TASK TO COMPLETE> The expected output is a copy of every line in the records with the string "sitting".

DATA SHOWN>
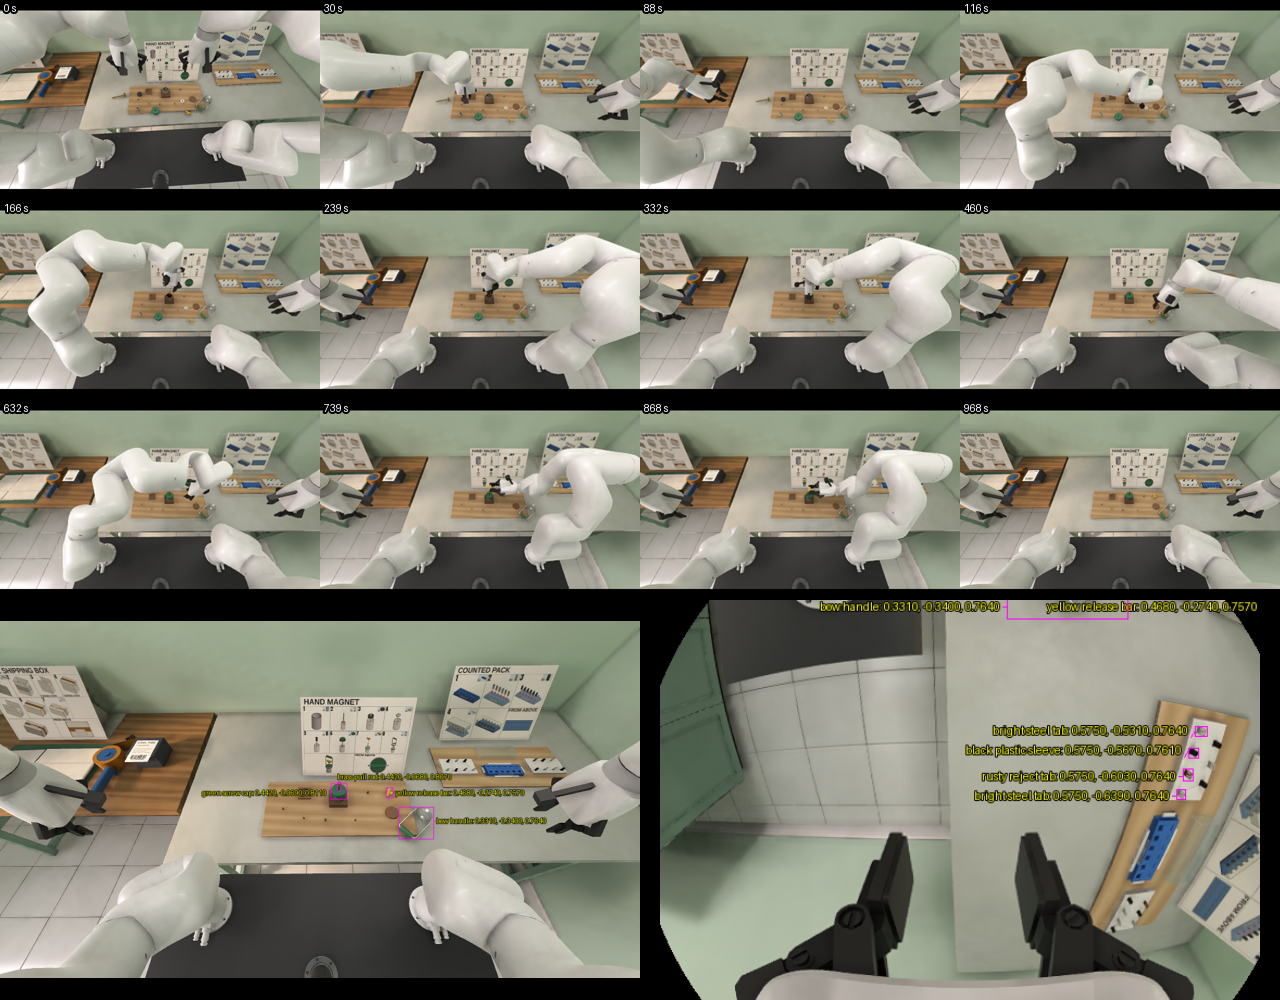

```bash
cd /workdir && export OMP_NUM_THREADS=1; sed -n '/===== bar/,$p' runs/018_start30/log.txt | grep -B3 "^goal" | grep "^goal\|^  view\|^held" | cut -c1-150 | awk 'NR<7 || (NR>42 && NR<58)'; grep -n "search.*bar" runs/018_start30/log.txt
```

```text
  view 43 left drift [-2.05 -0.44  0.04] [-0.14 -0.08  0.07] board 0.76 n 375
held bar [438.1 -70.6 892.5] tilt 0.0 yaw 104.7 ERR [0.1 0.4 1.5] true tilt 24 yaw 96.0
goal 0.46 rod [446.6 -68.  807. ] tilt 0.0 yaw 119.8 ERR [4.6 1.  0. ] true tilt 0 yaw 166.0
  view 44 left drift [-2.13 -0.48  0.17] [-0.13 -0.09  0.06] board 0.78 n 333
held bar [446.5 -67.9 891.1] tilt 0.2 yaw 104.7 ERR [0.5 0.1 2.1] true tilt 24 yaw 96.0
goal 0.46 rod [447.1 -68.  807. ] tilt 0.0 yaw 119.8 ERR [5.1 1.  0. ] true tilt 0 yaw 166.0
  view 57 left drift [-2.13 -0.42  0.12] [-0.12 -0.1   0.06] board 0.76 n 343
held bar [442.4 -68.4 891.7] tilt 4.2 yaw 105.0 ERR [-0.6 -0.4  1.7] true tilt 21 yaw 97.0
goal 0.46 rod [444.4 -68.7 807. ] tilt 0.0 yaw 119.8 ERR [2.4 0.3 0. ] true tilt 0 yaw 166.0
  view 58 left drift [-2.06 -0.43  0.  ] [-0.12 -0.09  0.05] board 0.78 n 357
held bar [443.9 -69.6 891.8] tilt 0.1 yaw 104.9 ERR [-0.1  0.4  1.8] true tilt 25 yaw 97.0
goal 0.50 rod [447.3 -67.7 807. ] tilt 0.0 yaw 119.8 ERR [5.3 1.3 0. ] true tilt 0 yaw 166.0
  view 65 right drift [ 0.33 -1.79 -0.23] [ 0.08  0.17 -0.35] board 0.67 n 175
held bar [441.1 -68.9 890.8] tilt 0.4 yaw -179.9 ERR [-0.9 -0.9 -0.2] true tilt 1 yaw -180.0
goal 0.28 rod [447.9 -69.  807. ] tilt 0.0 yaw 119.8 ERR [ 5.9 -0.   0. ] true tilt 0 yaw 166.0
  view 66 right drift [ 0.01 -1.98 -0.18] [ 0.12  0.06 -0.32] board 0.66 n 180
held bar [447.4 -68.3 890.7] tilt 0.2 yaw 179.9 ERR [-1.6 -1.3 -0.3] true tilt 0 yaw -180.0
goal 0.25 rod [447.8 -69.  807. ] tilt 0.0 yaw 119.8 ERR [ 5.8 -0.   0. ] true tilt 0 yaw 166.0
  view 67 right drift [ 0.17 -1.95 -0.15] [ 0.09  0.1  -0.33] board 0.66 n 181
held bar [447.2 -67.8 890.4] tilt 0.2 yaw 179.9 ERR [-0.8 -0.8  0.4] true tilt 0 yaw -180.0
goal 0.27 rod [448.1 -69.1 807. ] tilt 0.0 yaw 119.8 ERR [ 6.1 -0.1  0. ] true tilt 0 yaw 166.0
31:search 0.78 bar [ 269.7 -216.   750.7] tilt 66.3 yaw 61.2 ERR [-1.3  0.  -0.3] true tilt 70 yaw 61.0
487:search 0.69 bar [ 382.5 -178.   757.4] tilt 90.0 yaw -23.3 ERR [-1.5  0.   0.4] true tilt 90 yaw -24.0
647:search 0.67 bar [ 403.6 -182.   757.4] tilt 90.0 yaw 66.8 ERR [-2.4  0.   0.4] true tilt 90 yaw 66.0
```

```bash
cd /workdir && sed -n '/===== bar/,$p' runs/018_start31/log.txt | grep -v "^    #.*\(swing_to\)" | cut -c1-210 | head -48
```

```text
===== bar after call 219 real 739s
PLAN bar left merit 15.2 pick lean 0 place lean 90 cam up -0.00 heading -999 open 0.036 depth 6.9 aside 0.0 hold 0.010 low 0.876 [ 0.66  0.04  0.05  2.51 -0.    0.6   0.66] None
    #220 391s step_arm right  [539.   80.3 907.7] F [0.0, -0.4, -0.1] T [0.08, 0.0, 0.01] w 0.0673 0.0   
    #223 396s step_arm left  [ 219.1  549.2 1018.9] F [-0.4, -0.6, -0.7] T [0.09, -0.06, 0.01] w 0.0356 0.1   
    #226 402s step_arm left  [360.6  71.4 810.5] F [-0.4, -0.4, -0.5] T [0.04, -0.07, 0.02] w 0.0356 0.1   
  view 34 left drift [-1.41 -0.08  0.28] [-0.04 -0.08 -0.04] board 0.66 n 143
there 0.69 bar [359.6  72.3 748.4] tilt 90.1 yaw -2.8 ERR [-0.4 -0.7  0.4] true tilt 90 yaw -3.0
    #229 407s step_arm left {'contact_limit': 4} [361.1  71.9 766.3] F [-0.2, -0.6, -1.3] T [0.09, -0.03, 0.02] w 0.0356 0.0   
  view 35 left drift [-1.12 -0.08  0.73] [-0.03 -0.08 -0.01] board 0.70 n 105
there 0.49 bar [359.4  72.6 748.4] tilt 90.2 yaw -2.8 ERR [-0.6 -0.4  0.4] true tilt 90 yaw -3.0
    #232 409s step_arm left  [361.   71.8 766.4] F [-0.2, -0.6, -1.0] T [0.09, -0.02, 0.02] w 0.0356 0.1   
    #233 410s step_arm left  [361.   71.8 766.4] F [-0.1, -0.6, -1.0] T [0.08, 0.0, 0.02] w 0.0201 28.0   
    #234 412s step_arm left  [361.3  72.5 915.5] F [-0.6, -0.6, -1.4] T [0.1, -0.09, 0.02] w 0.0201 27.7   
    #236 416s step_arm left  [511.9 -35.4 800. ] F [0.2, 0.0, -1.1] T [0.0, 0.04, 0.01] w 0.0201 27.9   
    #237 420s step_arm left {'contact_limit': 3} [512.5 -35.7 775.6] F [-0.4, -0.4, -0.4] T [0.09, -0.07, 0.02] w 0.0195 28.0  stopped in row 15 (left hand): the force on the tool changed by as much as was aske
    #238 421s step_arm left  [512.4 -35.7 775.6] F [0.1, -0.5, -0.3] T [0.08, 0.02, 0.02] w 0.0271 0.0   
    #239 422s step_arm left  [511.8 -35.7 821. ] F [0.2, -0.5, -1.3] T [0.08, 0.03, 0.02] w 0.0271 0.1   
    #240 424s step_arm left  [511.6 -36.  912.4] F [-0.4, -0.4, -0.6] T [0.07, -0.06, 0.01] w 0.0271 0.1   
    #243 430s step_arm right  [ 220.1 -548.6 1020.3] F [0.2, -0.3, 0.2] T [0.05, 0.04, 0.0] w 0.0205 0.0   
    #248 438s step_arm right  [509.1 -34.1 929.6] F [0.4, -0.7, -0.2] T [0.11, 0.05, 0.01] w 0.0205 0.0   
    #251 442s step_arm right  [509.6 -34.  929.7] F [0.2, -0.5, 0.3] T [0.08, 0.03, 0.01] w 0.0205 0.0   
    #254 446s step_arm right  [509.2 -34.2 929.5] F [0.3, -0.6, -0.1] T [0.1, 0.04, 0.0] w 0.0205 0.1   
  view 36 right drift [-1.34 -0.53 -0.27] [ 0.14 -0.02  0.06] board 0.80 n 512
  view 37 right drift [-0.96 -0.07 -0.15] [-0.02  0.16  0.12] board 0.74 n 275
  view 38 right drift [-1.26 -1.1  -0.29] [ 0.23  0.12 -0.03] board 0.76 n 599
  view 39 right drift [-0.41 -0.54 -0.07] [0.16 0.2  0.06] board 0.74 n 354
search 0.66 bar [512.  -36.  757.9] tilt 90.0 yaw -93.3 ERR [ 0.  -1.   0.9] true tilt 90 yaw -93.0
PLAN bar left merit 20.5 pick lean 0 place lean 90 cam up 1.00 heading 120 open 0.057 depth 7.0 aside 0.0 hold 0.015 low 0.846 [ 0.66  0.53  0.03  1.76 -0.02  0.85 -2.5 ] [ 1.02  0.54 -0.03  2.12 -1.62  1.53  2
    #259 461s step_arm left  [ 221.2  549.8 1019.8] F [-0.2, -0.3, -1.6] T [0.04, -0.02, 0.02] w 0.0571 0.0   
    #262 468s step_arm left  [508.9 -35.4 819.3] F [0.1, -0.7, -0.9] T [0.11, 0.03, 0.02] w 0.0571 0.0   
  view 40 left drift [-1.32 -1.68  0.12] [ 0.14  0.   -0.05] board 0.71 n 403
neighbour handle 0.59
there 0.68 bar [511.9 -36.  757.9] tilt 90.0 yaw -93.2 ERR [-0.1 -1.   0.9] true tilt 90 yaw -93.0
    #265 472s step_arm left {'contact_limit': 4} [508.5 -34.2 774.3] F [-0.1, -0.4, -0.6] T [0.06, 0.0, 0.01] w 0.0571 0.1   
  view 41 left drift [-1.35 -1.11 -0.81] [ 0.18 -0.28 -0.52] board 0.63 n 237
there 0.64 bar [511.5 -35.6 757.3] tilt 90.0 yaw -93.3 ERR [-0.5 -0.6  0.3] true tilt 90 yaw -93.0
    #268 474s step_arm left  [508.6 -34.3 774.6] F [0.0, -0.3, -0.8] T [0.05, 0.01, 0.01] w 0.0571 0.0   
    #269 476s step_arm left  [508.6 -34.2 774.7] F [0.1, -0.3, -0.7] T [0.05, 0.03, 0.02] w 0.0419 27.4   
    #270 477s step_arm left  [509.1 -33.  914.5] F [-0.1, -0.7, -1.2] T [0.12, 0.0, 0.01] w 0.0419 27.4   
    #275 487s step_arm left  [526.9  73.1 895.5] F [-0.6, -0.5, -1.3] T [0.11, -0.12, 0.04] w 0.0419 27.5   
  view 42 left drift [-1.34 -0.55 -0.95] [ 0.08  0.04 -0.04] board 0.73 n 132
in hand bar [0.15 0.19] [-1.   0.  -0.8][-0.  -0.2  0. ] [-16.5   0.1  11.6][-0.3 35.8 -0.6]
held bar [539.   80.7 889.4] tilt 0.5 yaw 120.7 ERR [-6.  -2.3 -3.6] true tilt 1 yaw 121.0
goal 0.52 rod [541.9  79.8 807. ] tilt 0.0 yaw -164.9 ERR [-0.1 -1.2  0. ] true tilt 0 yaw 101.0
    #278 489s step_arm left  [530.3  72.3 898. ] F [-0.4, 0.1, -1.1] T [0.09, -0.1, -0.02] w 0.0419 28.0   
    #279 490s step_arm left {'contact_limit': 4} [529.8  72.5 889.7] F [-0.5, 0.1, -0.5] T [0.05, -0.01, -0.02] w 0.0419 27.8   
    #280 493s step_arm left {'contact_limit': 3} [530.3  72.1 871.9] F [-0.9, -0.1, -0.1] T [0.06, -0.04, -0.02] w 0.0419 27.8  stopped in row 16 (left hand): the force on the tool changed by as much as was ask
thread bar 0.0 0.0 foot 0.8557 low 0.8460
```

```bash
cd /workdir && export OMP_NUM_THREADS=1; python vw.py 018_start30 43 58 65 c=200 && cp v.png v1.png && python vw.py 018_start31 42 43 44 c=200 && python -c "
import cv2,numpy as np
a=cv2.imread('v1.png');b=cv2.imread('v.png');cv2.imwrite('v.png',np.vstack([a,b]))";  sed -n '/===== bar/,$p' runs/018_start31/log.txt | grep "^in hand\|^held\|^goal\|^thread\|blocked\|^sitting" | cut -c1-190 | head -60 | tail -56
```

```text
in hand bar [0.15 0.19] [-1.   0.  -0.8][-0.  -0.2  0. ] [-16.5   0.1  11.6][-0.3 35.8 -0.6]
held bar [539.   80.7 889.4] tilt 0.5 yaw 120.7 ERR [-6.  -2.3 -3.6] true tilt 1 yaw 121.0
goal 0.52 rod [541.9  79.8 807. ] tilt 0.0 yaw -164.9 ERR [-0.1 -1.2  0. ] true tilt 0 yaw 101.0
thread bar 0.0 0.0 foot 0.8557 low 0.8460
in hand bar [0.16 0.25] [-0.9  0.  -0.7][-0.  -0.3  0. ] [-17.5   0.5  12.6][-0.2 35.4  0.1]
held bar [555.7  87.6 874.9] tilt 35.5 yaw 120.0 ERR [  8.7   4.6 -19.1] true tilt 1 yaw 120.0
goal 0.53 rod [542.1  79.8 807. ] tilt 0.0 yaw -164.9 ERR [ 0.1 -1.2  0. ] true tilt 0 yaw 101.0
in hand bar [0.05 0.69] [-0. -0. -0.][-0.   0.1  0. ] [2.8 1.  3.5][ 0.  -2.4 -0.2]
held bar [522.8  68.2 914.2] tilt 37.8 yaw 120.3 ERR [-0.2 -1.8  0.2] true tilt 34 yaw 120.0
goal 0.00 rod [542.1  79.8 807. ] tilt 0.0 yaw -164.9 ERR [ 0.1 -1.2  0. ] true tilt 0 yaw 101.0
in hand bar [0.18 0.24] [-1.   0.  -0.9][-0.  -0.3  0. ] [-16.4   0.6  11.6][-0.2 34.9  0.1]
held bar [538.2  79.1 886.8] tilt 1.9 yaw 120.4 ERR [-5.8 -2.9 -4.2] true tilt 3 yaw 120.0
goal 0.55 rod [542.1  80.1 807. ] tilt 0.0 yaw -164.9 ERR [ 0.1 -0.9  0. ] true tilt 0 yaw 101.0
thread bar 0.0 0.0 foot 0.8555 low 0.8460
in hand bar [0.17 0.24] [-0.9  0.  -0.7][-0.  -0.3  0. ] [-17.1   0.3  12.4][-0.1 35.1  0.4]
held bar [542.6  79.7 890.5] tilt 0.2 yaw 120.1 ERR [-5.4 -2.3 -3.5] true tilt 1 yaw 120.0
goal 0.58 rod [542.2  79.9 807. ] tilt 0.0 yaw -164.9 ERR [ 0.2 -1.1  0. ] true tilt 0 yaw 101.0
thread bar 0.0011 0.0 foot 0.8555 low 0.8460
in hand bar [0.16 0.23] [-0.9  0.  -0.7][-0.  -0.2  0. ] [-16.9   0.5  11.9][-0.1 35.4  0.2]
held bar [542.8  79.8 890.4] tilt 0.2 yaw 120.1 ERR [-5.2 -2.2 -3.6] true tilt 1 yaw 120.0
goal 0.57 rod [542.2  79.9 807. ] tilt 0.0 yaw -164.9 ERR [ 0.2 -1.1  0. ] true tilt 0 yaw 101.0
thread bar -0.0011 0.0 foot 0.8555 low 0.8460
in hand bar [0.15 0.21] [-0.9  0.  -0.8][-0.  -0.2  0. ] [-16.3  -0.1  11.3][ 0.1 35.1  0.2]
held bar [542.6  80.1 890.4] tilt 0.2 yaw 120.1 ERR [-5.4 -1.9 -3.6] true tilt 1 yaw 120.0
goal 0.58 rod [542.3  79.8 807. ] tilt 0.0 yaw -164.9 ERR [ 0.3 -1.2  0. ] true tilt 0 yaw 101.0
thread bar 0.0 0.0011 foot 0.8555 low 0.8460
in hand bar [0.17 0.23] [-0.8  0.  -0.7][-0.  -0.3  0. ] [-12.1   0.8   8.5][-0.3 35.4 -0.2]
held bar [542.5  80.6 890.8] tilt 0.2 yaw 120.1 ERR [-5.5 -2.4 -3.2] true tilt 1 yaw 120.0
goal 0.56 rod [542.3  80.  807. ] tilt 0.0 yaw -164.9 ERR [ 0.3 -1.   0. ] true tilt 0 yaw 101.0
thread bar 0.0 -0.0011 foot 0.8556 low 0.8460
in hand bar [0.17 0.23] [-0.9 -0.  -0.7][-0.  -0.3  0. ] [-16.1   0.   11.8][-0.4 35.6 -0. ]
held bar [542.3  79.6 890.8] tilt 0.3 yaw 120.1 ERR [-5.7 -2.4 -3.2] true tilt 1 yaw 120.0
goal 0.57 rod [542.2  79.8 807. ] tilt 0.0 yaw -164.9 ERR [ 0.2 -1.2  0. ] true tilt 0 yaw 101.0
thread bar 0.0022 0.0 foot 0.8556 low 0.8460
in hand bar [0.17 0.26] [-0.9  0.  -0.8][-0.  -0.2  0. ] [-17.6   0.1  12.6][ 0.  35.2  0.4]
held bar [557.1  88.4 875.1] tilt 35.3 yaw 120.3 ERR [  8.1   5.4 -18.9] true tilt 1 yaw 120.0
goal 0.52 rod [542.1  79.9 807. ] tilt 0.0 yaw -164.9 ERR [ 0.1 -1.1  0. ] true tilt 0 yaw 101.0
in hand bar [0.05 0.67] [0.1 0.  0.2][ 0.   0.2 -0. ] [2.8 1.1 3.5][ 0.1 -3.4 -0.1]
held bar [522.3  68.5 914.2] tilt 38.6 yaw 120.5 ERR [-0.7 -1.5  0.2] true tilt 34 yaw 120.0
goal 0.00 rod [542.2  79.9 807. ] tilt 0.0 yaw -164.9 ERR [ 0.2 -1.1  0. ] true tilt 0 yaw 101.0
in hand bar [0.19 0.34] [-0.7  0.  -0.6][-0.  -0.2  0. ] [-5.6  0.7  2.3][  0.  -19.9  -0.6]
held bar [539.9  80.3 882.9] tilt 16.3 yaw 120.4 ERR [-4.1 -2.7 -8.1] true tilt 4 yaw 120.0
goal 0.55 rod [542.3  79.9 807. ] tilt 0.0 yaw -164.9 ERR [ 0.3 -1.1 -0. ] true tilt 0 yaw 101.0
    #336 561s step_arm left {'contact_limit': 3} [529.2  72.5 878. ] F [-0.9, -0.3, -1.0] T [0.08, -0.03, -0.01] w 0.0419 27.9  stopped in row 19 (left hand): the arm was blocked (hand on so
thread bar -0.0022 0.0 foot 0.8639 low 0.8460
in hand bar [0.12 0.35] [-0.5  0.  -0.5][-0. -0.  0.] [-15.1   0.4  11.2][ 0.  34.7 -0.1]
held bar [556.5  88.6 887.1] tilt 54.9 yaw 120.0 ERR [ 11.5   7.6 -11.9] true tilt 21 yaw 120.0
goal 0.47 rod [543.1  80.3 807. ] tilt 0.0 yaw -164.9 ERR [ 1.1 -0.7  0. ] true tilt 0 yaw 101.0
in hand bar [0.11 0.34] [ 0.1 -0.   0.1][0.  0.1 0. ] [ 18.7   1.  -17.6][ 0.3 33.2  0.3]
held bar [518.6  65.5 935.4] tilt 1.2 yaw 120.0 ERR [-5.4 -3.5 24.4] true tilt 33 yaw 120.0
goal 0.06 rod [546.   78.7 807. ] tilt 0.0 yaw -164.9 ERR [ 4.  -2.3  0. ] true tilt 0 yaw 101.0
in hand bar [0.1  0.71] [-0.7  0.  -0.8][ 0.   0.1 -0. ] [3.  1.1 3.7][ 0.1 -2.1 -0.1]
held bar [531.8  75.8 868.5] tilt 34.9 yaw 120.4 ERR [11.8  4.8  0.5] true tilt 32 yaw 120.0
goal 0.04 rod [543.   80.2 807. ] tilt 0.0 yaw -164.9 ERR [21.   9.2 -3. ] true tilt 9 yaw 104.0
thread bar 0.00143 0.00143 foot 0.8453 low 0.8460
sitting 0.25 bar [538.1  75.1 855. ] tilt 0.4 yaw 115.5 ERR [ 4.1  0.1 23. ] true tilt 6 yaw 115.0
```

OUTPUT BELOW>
a=cv2.imread('v1.png');b=cv2.imread('v.png');cv2.imwrite('v.png',np.vstack([a,b]))";  sed -n '/===== bar/,$p' runs/018_start31/log.txt | grep "^in hand\|^held\|^goal\|^thread\|blocked\|^sitting" | cut -c1-190 | head -60 | tail -56
sitting 0.25 bar [538.1  75.1 855. ] tilt 0.4 yaw 115.5 ERR [ 4.1  0.1 23. ] true tilt 6 yaw 115.0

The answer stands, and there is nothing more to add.